Уезжать из дому, имея напряженную внутриполитическую обстановку, было не очень-то весело. Но — дела важнее!
— Итак, — сказал я Кеше, выруливая на шоссе, ведущее в аэропорт. — На самом деле все очень просто. В девять часов подъезжаешь к зданию. На рычаг переключения скоростей, кстати, не очень-то дави, «тойота» — это тебе не какая-нибудь отечественная рухлядь… Дорогу помнишь?
— Ага.
— Где машину ставить, знаешь?
— Ну.
— Ставишь машину, включаешь сигнализацию, идешь к лифту. Если с тобой здороваются, ты солнечно улыбаешься и киваешь головой. Отвечаешь судя по ситуации. Пару слов о погоде, о курсе доллара и тому подобное…
— Это я смогу, — сосредоточенно кивнул Кеша.
— Поднимаешься на лифте на восьмой этаж. Налево по коридору третья дверь. На двери табличка. Проходишь в кабинет и садишься за стол. Открываешь компьютер и делаешь вид, что по горло занят работой. Отвечаешь на звонки. Никаких решений без меня не принимать! Если что, тверди как заводной: «Мне нужно подумать несколько дней». Или: «Я должен посоветоваться с руководством». Если нужно будет завизировать документ, Алина составит нужную бумагу и принесет на подпись. И все.
— Все? — изумился Кеша. — Так просто?
— Не так уж просто! — раздраженно парировал я, в этот момент противореча сам себе. — Далеко не просто. Единственное, что требуется от тебя, — не делать глупости, не принимать скоропалительных решений и побольше молчать.
— Есть молчать.
— И запомни: у Недыбайло язва какой-то там кишки. Об этом знают все, и все обсуждают его болезнь, а он — первый. Недыбайло ты узнаешь сразу, такой здоровенный тип с красными руками, при первой встрече его можно запросто спутать с трехстворчатым шкафом. Потом… У Кирюхиной сын в тюрьме…
— За что? — с неподдельным интересом перебил Кеша.
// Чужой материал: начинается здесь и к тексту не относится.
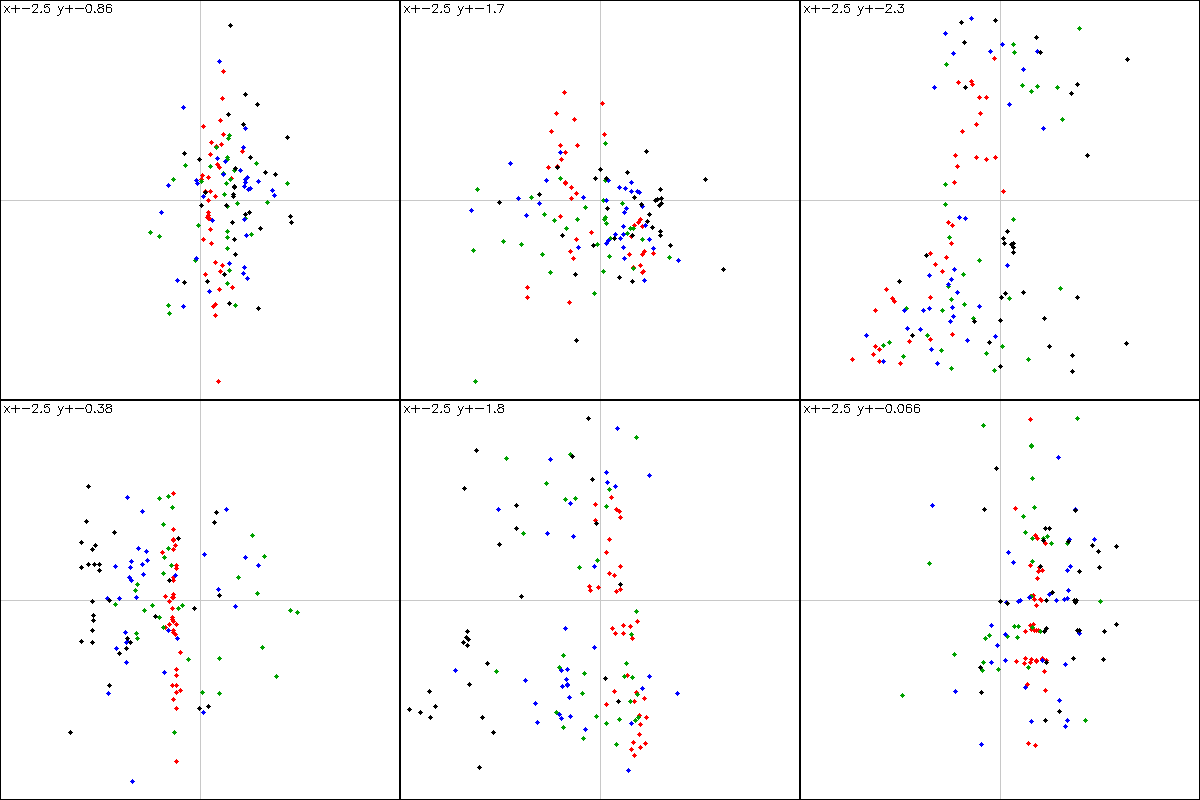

— Не помню… Никогда не интересовался блатной романтикой. Кажется, что-то ограбил. Или кого-то. Так что поосторожнее при ней, она очень болезненно воспринимает любое высказывание насчет зэков. Кирюхина — такая молодящаяся дама с большим бюстом, работает под платиновую блондинку. Остальные — мелочь пузатая, обожают трепаться о всякой ерунде. Я не слишком-то вписываюсь в их компанию и потому не пользуюсь повышенной популярностью. Так что и ты сойдешь. Ну, кажется, о сослуживцах — все.
— А Алина? — Кеша смущенно почесал нос.
— Что тебя беспокоит?
— Как мне с ней себя вести? Она ведь может… Эта… Узнать, что я — это не ты?
— Если я еще раз услышу от тебя «эта», — свирепо зашипел я, — то, во-первых, дам тебе в челюсть, во-вторых, высажу тебя на обочине, а в-третьих, буду считать наши отношения расторгнутыми раз и навсегда. Что конечно же освободит меня от необходимости ехать в дальнюю поездку и заодно от дальнейшей заботы о твоем благополучии. Тебя устраивает такой расклад?
— Нет, — быстро ответил Кеша и обиженно нахохлился. — Волнуюсь же я, а вы прямо за горло береге. Я ведь не на работе пока. А там, что же… Там я понимаю, что нужно соответствовать…
— А что касается Алины, — заметил я, — веди себя с ней естественно. Нежно, но без домогательств. Если что — у тебя железная отмазка: мол, что было, ничего не помню из-за тяжелой продолжительной болезни. Она в курсе, простит. Если что неясно, сразу звони на сотовый.
— Ладно, — протяжно вздохнул Кеша. Видимо, он слегка трусил.